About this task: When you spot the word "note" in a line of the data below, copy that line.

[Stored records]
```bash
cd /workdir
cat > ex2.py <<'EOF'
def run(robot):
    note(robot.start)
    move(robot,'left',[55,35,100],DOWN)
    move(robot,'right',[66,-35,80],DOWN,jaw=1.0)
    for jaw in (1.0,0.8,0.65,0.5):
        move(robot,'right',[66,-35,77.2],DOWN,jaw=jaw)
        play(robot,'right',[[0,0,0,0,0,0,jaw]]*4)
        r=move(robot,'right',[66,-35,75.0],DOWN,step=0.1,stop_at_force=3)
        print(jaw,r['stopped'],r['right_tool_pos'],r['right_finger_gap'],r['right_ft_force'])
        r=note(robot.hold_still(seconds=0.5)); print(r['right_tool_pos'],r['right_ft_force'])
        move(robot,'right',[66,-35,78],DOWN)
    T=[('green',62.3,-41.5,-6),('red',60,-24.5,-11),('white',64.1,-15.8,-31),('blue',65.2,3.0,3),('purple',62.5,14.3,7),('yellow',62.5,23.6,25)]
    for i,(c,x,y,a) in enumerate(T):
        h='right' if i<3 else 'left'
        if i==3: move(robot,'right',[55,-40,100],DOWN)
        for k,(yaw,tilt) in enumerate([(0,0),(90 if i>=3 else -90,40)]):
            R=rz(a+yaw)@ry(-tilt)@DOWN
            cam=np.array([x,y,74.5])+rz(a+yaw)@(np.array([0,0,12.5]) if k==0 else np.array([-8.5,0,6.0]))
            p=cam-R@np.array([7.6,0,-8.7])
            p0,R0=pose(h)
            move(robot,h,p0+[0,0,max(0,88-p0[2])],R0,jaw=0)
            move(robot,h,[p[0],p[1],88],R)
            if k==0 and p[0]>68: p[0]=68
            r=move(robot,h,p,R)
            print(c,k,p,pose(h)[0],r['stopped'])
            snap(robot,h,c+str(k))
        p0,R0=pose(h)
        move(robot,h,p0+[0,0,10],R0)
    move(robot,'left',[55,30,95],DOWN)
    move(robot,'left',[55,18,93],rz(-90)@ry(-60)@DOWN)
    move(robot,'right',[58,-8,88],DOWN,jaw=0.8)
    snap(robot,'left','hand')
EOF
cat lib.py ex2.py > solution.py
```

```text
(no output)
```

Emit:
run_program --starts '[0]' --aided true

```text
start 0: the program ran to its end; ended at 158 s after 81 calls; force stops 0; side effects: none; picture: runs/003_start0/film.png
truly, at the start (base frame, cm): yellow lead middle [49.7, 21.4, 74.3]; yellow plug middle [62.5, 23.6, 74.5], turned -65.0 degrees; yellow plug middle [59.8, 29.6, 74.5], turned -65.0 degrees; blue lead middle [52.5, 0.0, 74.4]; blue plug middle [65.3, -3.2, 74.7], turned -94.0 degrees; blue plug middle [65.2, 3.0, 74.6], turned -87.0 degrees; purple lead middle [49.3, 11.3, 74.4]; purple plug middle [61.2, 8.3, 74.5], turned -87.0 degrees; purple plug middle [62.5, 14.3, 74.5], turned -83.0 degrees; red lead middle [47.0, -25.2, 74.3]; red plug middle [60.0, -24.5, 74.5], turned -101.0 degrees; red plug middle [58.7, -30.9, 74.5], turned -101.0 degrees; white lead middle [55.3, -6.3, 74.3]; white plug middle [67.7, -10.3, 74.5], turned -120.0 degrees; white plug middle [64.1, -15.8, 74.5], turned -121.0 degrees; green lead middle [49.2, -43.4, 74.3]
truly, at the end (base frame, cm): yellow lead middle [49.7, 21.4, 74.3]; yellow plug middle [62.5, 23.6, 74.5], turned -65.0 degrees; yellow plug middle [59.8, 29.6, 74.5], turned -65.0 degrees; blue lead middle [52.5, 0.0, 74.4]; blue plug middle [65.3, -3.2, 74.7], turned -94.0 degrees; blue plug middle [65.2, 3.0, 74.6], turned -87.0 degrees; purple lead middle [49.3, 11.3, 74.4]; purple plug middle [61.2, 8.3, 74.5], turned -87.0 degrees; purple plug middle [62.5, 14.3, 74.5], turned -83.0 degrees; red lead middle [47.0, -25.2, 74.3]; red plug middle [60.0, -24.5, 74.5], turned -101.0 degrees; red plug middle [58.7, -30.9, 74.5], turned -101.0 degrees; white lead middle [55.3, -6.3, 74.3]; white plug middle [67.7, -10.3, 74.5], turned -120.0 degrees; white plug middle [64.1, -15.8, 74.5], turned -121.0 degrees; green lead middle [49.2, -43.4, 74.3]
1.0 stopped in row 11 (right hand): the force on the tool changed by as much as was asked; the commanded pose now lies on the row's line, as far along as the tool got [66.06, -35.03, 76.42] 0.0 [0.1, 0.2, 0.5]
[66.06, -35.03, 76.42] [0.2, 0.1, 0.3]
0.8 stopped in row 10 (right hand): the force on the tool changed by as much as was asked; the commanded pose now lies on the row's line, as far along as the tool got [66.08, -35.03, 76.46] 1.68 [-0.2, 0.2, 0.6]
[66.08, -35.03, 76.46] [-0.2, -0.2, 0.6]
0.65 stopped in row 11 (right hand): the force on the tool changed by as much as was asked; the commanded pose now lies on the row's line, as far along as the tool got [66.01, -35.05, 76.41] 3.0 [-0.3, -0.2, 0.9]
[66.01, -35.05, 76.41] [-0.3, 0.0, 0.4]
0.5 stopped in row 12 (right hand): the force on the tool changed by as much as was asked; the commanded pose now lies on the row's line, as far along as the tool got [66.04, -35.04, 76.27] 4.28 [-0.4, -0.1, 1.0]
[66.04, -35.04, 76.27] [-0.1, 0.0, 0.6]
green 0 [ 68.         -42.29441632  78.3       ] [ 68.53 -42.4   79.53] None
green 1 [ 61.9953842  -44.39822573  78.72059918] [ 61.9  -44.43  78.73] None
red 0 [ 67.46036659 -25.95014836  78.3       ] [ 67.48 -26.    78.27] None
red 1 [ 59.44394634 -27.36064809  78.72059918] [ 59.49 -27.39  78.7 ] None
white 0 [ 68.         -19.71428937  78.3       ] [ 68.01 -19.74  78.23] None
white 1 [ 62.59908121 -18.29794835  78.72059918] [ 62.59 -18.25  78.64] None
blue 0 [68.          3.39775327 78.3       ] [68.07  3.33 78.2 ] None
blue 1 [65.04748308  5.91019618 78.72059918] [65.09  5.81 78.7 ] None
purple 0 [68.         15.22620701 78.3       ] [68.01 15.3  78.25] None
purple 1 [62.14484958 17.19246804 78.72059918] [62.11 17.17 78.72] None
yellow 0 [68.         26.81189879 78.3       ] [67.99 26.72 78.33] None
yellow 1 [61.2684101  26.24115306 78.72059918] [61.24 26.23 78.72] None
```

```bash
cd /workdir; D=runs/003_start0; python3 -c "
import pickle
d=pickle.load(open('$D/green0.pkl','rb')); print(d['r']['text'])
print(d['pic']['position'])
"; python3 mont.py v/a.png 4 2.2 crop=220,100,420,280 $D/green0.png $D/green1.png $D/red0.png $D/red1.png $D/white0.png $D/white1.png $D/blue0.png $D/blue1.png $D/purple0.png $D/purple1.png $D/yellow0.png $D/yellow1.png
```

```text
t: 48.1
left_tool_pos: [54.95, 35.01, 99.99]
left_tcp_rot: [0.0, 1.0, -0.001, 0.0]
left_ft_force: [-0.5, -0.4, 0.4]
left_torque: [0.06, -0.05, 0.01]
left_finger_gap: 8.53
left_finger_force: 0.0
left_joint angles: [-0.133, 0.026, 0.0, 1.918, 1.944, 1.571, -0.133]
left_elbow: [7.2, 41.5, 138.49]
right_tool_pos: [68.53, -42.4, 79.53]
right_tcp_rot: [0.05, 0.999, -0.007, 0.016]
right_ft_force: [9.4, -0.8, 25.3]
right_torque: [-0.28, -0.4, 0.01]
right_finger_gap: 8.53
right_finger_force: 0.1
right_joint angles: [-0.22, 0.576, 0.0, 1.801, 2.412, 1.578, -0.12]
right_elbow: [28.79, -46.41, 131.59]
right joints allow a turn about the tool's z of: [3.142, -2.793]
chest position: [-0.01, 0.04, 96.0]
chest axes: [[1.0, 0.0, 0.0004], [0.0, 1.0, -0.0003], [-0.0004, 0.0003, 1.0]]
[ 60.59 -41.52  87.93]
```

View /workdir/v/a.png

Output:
    note(robot.start)
        r=note(robot.hold_still(seconds=0.5)); print(r['right_tool_pos'],r['right_ft_force'])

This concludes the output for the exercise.